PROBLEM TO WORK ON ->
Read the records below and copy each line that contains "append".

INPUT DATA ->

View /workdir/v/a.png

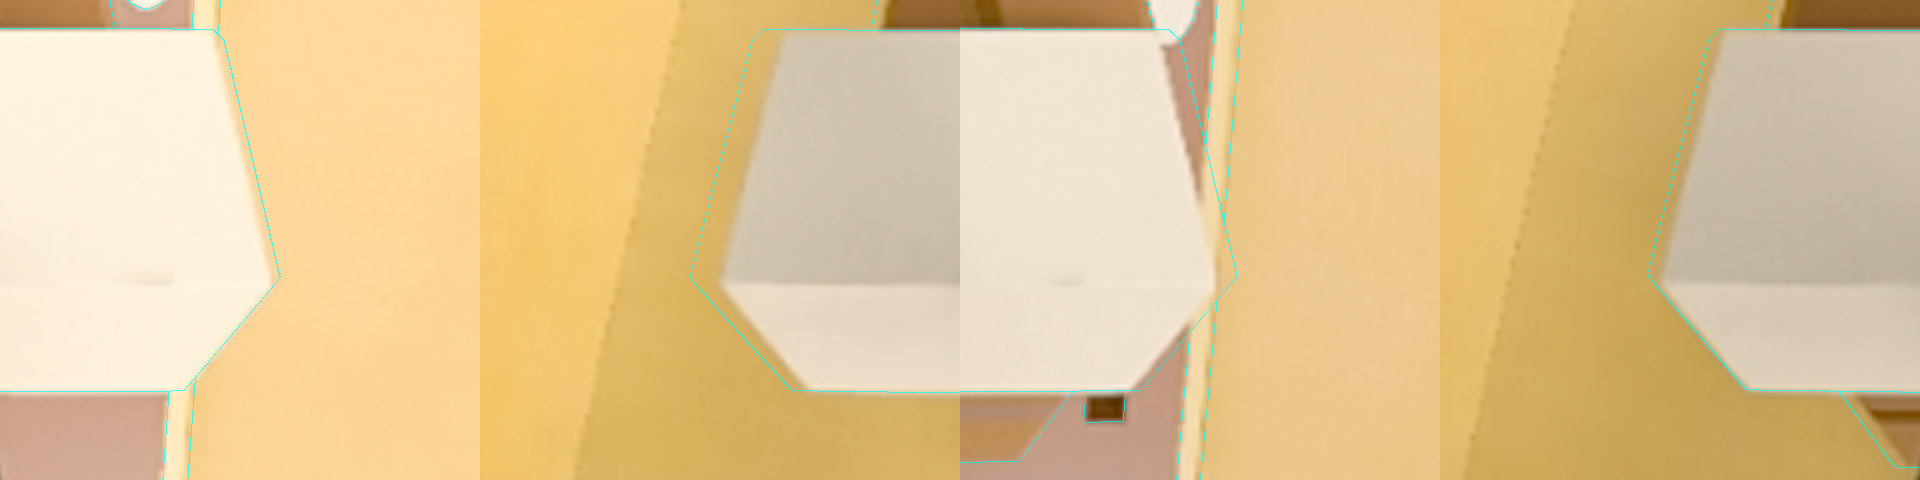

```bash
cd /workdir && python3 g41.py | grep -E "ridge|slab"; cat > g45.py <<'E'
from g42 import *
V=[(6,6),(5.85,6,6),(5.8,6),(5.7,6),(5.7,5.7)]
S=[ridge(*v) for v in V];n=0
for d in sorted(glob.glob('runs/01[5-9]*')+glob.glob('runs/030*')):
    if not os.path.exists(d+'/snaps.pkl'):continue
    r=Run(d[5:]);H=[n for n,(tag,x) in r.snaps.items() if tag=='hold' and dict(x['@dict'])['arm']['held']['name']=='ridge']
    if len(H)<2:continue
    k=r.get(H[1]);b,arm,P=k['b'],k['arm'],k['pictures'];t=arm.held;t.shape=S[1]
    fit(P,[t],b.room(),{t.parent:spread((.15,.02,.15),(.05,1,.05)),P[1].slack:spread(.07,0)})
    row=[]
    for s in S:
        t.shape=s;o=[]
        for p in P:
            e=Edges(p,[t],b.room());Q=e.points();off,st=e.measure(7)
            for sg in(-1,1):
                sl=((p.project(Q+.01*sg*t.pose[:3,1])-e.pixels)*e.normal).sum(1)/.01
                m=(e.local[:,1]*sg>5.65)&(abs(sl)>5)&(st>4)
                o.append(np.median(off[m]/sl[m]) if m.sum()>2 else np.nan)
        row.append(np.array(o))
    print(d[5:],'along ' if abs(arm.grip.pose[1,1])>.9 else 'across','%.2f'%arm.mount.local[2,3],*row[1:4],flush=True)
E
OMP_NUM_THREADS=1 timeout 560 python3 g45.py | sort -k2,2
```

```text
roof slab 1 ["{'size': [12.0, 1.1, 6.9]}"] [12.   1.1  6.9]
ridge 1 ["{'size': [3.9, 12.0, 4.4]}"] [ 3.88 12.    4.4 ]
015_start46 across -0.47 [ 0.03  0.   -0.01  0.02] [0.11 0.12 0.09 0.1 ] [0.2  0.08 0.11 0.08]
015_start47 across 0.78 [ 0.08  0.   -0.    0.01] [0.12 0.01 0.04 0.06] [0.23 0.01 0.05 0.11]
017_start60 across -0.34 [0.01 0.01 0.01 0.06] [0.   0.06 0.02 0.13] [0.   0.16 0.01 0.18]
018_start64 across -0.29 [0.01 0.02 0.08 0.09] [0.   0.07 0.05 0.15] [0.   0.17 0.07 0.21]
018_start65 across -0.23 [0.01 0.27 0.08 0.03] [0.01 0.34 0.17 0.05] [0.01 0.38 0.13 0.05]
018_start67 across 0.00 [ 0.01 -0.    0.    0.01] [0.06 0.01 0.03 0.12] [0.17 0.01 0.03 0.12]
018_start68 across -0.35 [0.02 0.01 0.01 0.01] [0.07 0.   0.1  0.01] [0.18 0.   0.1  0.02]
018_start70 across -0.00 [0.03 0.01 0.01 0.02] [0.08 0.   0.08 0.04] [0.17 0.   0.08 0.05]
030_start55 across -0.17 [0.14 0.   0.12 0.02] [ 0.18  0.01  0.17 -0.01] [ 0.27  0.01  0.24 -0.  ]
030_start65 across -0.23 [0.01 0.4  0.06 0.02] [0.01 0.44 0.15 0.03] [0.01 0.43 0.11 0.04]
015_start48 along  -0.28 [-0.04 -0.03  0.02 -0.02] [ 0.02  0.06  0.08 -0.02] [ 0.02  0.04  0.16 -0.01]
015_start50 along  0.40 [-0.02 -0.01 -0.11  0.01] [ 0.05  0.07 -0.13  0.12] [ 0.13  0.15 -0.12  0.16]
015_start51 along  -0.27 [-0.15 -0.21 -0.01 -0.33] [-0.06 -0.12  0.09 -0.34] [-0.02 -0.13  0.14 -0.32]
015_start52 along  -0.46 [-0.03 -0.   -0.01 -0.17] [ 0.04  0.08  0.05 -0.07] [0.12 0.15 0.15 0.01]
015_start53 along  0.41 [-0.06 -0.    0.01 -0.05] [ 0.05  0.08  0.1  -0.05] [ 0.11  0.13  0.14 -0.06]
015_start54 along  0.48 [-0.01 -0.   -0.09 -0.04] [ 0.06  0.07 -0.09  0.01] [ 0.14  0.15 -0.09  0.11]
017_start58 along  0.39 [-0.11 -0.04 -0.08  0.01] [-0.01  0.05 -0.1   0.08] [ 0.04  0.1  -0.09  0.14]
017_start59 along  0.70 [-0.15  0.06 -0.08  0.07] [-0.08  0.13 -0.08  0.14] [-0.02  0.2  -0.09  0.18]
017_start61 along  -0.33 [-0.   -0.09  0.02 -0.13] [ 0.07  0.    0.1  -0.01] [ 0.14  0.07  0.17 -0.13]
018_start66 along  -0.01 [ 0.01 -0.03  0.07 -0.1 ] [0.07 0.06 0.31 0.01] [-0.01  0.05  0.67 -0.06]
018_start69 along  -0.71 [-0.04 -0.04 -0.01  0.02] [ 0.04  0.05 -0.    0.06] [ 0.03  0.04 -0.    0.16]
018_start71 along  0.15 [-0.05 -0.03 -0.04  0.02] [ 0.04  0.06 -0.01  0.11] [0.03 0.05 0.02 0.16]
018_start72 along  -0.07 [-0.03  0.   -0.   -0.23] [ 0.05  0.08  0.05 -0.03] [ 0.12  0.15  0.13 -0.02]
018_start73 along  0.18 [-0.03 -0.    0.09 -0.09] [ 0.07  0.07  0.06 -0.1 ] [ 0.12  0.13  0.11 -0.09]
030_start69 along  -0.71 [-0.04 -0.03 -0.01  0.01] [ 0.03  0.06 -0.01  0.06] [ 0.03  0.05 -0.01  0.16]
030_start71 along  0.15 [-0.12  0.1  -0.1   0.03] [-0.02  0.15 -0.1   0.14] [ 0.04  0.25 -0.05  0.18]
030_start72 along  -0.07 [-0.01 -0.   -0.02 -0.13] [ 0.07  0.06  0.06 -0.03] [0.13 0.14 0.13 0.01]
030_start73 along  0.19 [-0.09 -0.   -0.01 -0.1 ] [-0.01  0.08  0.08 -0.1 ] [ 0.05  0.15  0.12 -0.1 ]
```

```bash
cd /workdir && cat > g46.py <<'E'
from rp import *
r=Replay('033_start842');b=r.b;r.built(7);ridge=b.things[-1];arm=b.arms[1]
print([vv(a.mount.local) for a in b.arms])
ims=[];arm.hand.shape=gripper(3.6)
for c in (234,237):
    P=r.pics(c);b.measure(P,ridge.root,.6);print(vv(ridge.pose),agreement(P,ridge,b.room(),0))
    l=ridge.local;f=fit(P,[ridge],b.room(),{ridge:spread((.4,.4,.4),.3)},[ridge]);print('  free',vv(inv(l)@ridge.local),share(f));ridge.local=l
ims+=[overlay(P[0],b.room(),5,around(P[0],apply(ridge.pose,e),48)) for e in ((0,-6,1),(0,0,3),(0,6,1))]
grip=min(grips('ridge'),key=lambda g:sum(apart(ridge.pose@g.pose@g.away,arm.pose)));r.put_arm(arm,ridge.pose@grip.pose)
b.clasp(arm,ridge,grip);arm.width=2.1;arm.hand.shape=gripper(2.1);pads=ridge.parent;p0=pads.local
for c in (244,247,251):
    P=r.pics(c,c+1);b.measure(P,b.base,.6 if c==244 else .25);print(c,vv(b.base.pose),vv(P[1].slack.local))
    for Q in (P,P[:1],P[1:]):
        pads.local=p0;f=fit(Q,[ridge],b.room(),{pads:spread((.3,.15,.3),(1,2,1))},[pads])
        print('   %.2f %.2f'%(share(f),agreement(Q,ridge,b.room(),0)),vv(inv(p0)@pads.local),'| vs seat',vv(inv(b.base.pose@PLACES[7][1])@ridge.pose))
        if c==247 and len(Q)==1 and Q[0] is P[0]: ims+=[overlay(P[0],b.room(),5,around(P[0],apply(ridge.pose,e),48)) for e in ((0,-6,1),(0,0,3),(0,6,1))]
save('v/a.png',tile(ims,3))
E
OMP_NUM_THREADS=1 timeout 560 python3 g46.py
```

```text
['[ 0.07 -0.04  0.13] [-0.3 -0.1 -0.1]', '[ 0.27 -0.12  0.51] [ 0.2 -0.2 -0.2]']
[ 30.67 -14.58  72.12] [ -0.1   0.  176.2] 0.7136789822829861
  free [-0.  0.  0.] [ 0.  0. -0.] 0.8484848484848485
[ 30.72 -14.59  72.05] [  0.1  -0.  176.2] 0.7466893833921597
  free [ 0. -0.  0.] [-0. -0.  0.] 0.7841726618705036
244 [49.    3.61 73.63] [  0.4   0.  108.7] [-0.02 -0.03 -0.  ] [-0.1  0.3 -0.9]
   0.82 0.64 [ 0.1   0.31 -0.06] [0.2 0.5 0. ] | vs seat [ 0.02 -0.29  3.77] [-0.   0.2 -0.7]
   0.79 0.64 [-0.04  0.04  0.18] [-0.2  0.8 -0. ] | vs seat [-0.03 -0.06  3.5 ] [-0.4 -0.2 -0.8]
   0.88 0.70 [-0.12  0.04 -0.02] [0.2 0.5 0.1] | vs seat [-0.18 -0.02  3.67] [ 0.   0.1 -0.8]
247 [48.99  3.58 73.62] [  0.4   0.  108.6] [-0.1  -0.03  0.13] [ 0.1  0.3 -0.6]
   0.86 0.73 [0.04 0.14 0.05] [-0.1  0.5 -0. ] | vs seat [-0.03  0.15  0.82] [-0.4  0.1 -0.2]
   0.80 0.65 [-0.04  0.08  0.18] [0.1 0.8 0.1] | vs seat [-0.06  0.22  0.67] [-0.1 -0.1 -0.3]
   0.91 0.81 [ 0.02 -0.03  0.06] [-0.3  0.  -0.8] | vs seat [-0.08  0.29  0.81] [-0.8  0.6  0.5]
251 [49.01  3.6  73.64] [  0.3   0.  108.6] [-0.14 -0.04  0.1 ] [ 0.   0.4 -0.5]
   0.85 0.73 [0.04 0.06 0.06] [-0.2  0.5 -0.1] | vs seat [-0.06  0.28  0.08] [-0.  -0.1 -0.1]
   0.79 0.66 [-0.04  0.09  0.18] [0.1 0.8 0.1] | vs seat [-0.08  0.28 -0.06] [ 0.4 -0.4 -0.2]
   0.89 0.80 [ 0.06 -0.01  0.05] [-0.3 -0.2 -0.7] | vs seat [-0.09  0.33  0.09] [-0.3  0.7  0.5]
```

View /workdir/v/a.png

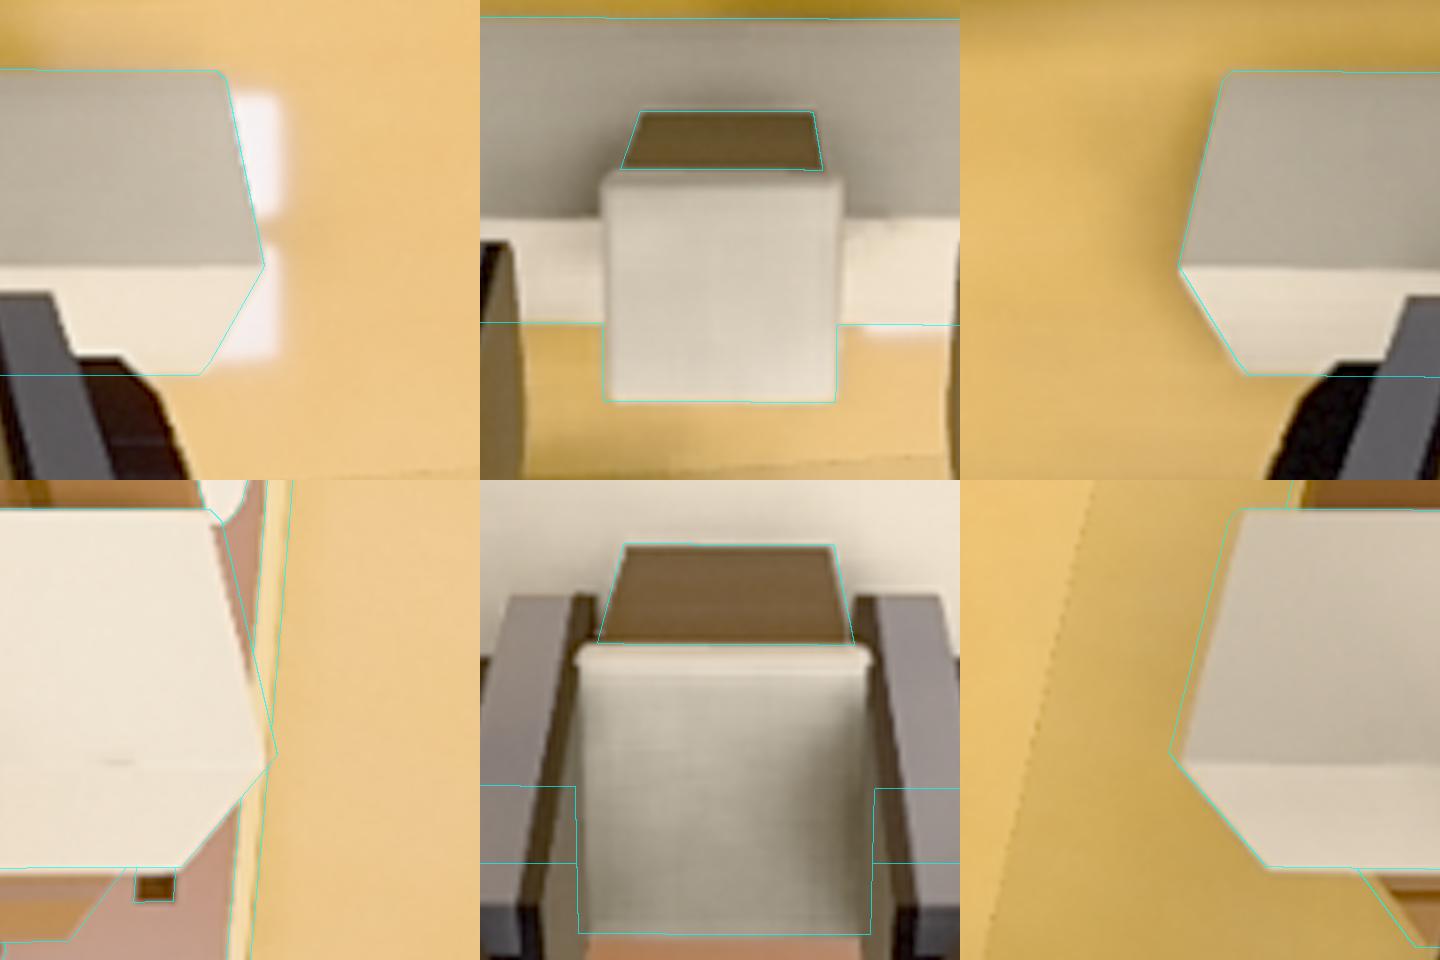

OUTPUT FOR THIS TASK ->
                o.append(np.median(off[m]/sl[m]) if m.sum()>2 else np.nan)
        row.append(np.array(o))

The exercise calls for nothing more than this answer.